Integrating an external identity provider (IdP) greatly increases the security of your platform. When you integrate your IdP into Astro Private Cloud:

  • Users no longer need to repeatedly sign in and remember credentials for their account.
  • You have complete ownership over credential configuration and management on Astro Private Cloud.
  • You can enforce multi-factor authentication (MFA) for users.

In addition to the default methods, Astronomer provides the option to integrate any IdP that follows the Open Id Connect (OIDC) protocol. This includes (but isn’t limited to):

  • Microsoft Entra ID
  • Okta
  • IdPs managed through Auth0
  • Amazon Cognito

After you integrate your IdP, you can invite users that already have an account on your IdP to Astro Private Cloud. For a more advanced integration, you can configure SCIM so that you can manage users directly from your IdP and import batches of users into Astro Private Cloud as Teams.

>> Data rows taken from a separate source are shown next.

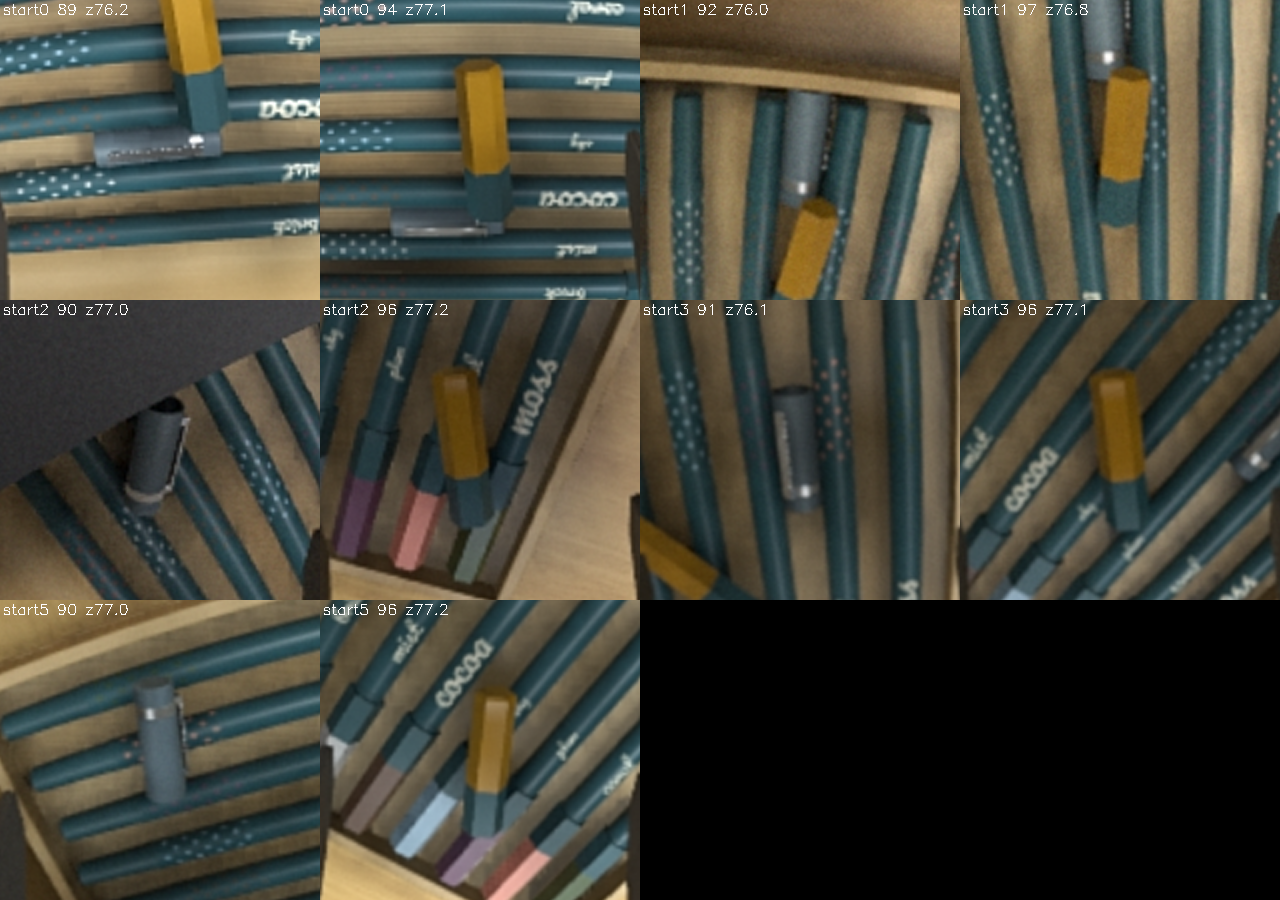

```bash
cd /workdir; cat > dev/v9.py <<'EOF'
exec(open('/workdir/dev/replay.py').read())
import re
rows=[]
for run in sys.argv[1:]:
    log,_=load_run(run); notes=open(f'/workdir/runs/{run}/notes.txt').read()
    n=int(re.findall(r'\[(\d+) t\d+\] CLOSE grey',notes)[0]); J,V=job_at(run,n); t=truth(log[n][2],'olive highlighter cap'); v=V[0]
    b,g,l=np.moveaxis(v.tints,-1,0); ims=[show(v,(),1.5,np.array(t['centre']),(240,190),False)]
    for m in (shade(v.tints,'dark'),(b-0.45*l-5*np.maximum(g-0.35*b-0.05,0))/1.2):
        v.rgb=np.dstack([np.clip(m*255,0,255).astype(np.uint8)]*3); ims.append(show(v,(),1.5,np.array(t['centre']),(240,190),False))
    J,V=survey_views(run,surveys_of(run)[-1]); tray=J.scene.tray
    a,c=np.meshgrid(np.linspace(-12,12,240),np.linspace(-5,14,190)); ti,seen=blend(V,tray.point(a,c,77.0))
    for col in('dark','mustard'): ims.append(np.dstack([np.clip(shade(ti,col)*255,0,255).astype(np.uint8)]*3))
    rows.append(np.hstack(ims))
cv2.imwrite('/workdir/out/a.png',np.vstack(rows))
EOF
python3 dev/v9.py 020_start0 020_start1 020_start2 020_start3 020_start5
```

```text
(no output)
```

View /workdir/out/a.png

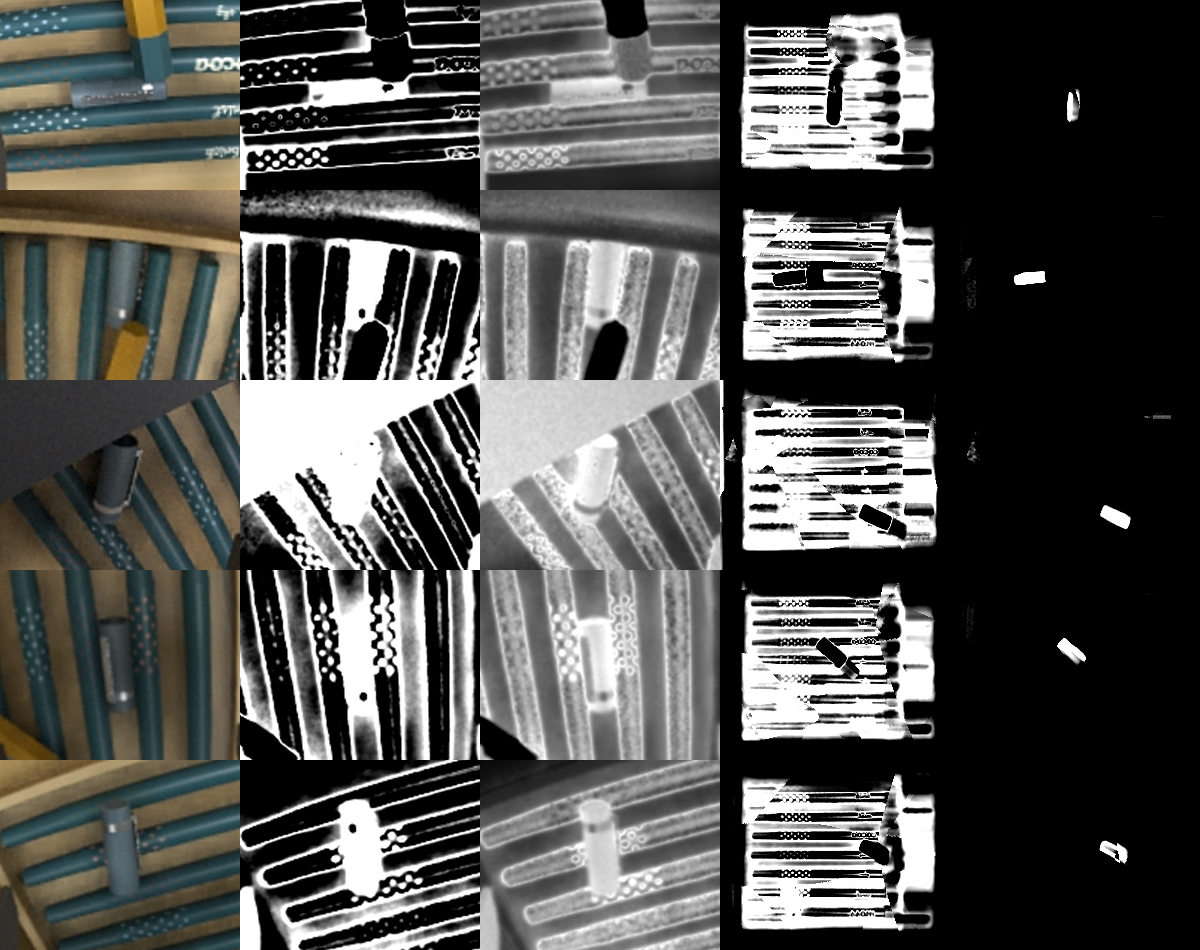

The following setups assume that you are using the default Astronomer implicit flow as your authorization flow. To implement a custom authorization flow, see Configure a Custom OAuth Flow.
Microsoft Entra ID
Okta
Auth0
AWS Cognito
Local auth
General OIDC

Step 1: Register an application using App Registrations on Azure

  1. In Microsoft Entra ID, click App registrations > New registration.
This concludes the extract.